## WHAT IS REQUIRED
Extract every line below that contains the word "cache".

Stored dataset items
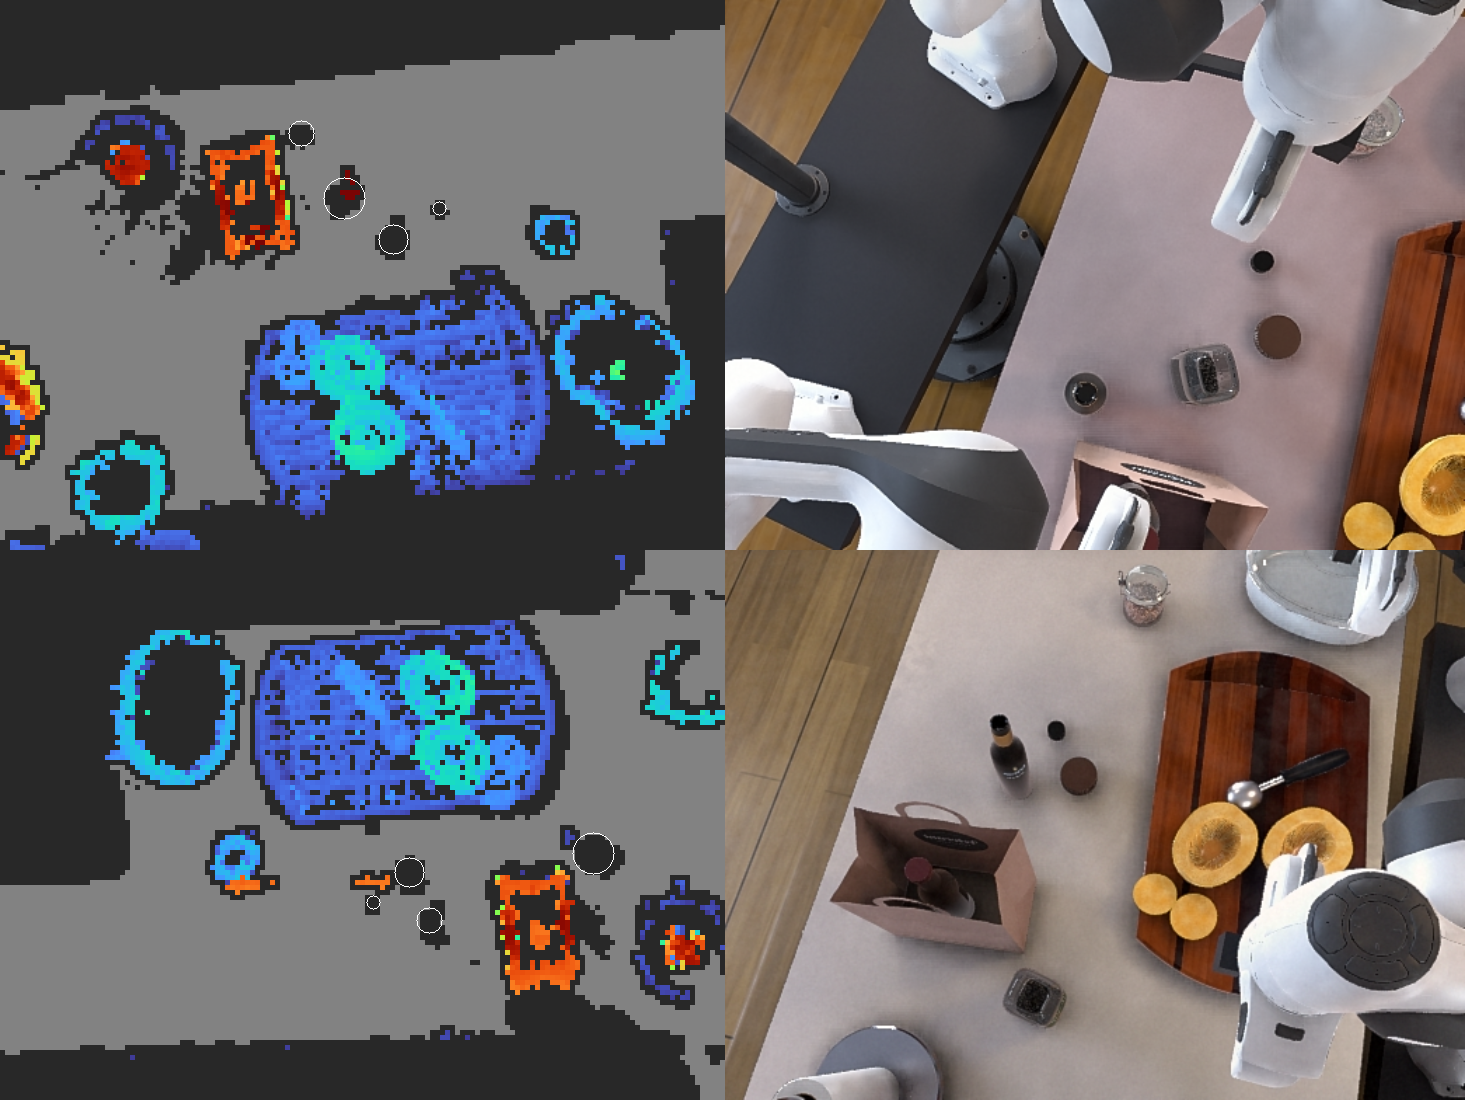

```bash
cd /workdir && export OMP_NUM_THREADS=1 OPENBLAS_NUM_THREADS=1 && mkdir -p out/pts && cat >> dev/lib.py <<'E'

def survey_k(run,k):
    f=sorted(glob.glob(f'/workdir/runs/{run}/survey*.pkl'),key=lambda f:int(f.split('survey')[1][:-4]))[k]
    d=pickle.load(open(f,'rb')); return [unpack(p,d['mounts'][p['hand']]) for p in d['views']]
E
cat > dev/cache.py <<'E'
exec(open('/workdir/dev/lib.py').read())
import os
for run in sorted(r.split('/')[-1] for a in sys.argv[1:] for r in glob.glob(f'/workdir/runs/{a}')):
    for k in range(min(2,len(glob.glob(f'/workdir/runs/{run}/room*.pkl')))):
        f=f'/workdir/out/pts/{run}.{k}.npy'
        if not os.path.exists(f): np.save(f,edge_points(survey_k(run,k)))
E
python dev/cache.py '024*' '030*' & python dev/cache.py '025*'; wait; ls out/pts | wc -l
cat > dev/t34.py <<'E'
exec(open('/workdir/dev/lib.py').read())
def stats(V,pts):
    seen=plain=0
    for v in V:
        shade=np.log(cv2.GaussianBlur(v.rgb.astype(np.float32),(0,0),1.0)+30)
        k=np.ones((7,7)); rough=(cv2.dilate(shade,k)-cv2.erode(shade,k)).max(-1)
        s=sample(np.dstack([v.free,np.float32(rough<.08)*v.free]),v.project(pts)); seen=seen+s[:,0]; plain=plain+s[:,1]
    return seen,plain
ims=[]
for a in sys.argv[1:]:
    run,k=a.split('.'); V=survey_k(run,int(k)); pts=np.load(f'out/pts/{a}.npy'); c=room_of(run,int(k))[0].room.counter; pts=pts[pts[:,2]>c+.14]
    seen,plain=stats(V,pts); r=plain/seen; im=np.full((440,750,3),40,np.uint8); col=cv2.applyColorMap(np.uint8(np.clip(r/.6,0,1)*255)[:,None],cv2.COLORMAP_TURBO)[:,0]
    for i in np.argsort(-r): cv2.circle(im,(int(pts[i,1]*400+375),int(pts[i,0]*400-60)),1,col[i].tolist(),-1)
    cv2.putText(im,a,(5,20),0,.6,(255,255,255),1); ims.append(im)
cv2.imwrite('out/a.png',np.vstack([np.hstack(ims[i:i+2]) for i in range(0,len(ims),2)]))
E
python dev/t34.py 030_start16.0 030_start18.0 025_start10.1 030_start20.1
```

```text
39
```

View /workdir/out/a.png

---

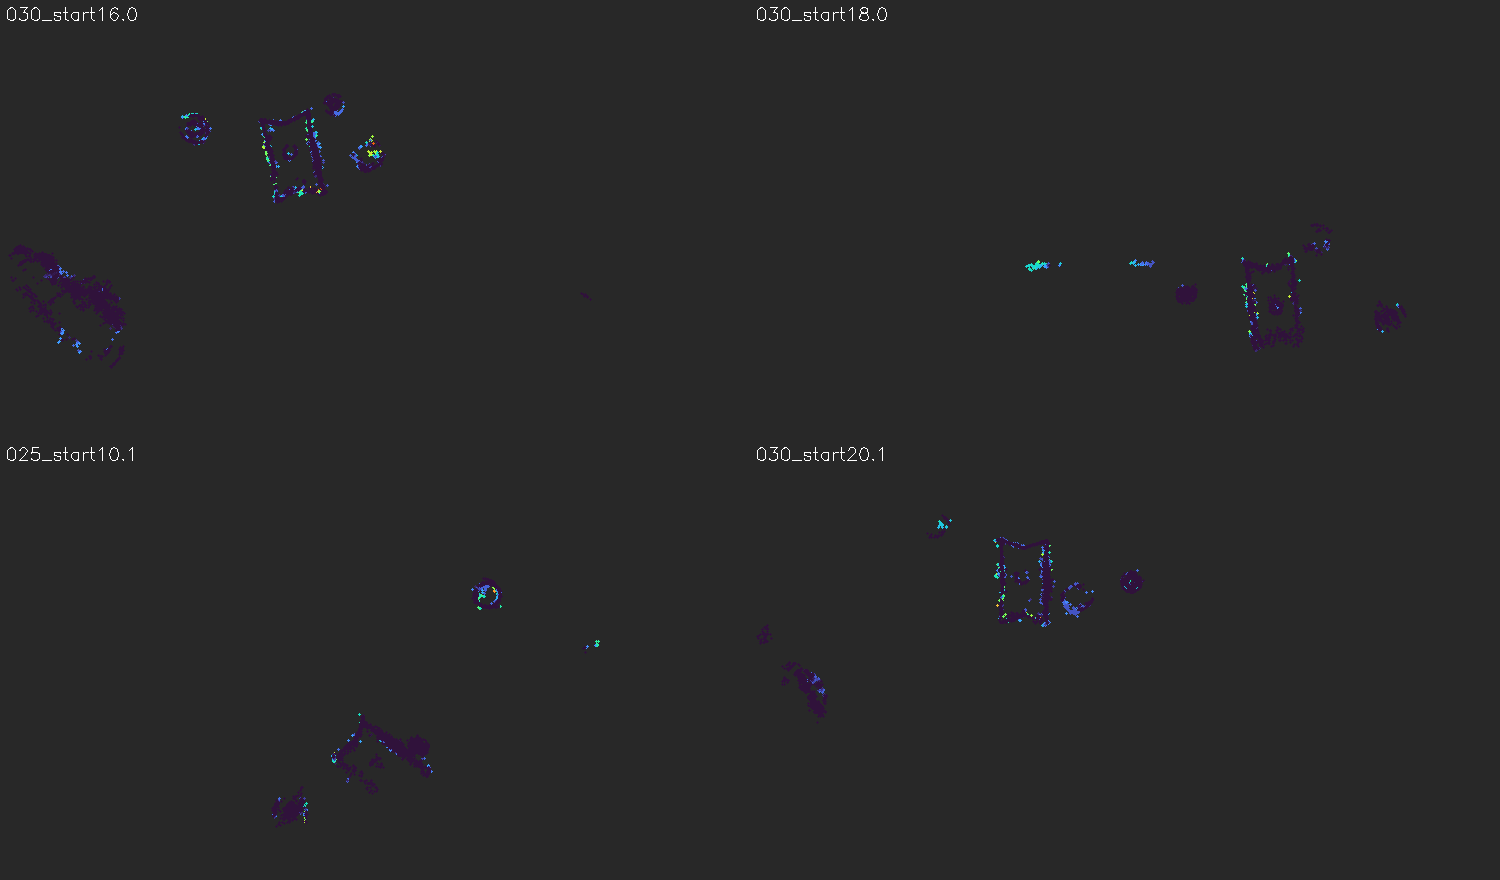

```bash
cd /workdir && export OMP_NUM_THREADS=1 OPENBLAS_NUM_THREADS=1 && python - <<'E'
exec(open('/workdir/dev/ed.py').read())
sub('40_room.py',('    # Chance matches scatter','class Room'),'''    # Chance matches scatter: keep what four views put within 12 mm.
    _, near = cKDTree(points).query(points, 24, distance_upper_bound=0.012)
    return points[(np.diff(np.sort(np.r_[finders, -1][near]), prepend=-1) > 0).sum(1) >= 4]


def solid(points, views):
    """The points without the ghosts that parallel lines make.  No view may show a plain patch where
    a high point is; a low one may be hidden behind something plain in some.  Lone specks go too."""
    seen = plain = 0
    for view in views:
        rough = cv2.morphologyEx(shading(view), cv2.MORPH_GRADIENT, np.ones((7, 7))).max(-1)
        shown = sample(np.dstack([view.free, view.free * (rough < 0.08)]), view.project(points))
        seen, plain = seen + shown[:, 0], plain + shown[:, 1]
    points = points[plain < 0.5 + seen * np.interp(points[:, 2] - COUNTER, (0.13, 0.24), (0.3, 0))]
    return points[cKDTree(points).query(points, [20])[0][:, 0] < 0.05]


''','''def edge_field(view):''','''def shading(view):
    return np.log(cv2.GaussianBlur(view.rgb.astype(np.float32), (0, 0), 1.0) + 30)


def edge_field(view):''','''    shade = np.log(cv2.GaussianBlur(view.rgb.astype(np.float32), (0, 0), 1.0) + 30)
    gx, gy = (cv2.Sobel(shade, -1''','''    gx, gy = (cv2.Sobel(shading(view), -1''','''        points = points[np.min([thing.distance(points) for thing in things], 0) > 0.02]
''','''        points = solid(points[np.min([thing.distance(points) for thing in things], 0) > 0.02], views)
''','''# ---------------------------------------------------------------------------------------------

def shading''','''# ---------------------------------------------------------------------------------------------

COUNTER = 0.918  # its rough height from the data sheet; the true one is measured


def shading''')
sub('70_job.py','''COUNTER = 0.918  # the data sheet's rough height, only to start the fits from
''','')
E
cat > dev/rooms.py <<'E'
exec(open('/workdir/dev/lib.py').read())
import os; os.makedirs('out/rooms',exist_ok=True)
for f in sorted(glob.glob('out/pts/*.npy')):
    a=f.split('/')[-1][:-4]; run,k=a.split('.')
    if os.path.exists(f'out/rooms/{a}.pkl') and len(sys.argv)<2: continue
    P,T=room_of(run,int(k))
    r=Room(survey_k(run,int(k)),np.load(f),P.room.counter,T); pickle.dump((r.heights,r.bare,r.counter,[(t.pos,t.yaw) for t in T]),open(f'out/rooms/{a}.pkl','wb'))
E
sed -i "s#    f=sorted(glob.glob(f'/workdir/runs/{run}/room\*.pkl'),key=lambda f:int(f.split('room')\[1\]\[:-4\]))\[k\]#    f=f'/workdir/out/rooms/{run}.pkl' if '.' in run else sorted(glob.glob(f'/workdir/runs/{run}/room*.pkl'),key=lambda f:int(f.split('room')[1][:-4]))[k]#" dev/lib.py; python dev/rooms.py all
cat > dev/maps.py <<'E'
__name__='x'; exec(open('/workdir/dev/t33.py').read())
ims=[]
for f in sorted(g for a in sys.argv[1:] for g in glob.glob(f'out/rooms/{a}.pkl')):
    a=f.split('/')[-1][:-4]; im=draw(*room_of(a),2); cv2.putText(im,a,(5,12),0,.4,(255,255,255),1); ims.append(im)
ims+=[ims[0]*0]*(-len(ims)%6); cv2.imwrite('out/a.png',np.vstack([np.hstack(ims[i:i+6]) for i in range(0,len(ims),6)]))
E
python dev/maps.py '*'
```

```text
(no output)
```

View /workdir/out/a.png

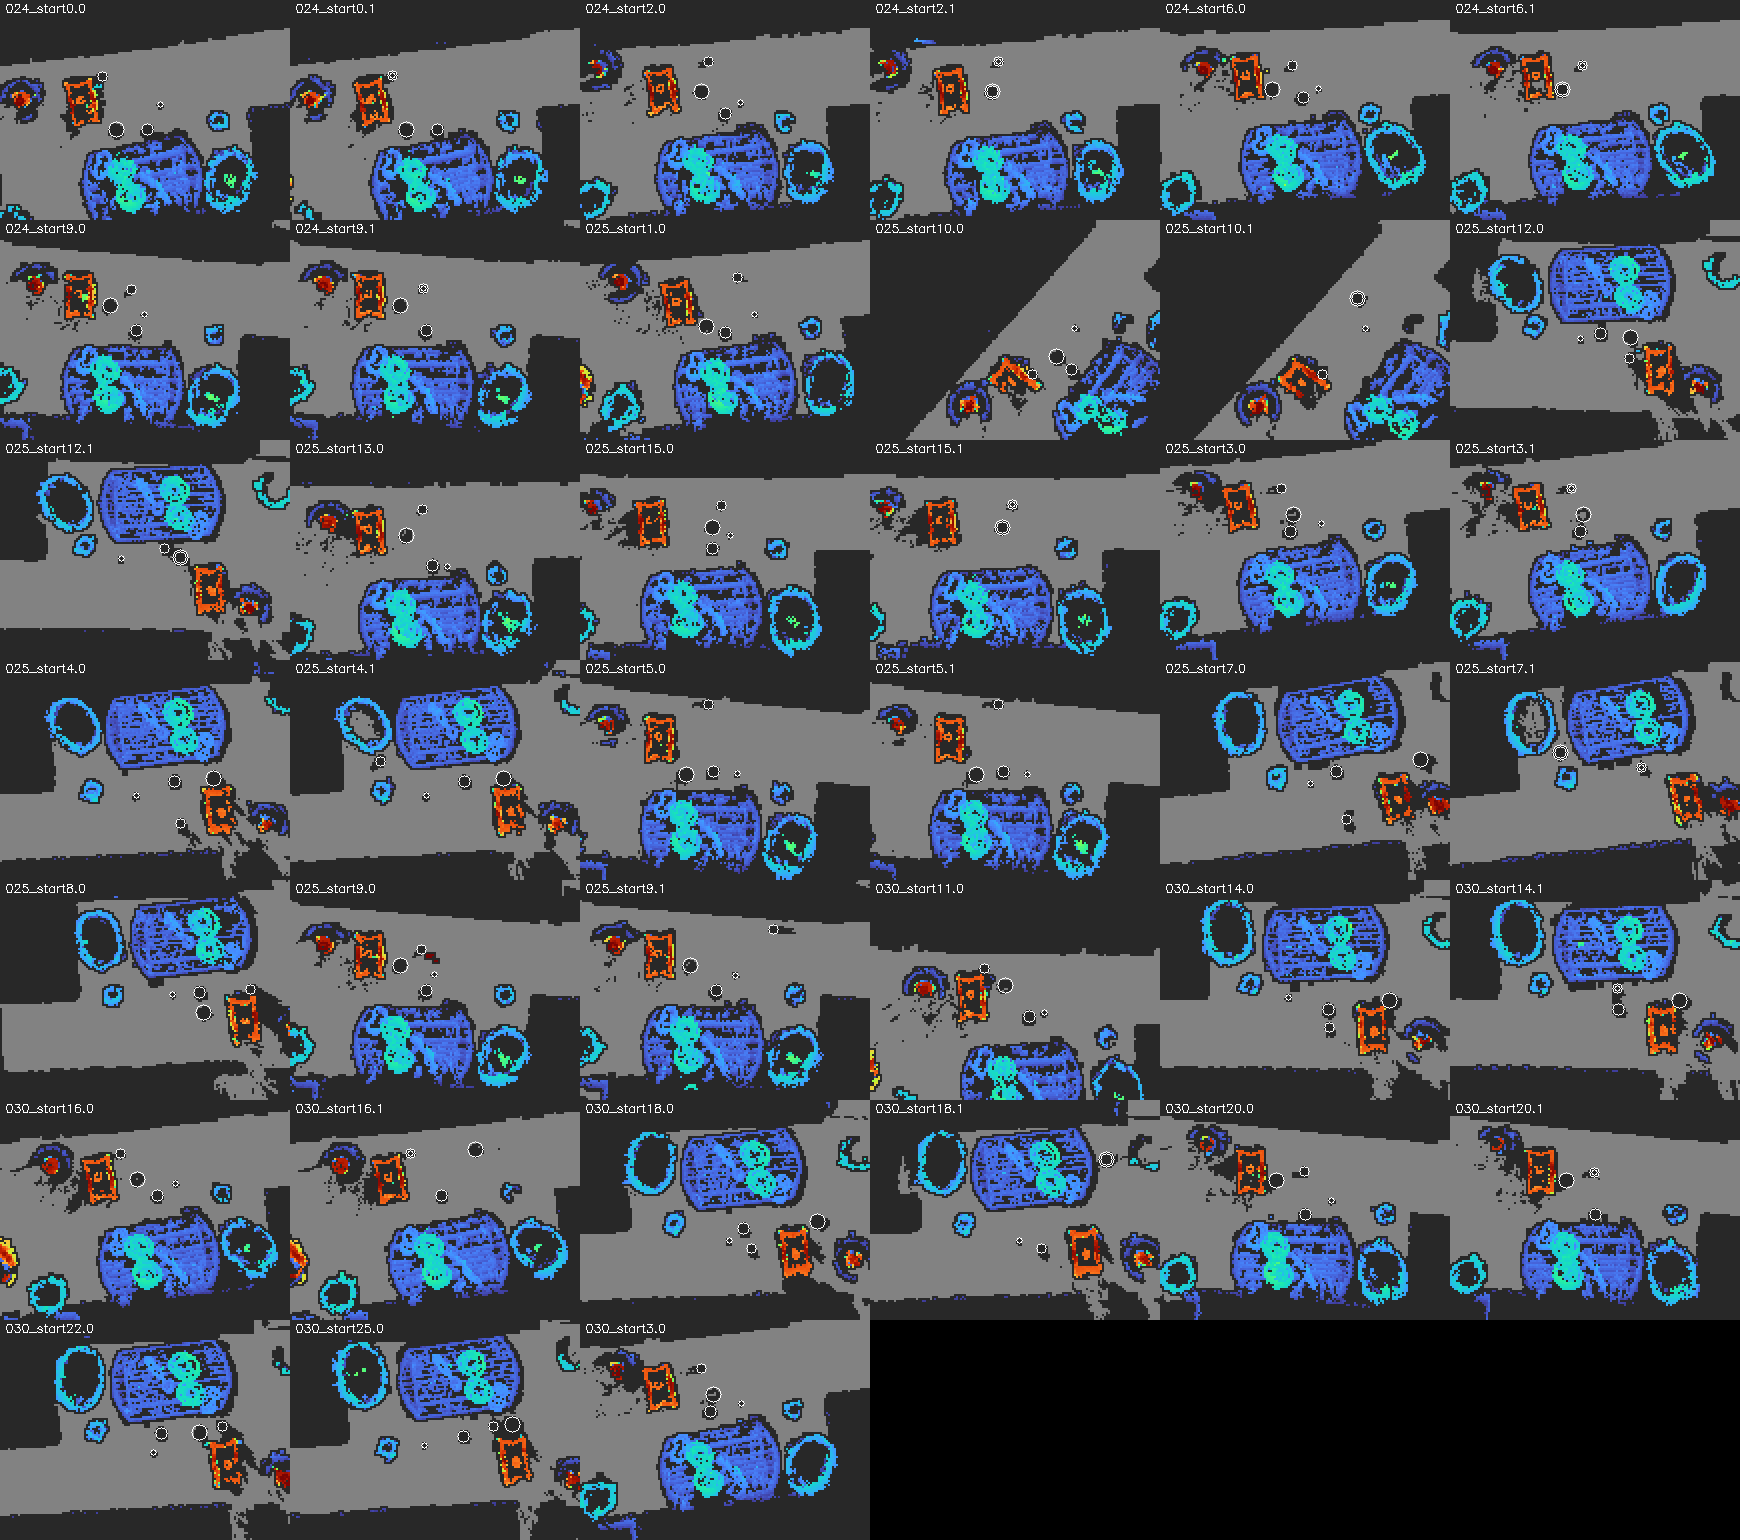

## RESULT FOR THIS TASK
cat > dev/cache.py <<'E'
python dev/cache.py '024*' '030*' & python dev/cache.py '025*'; wait; ls out/pts | wc -l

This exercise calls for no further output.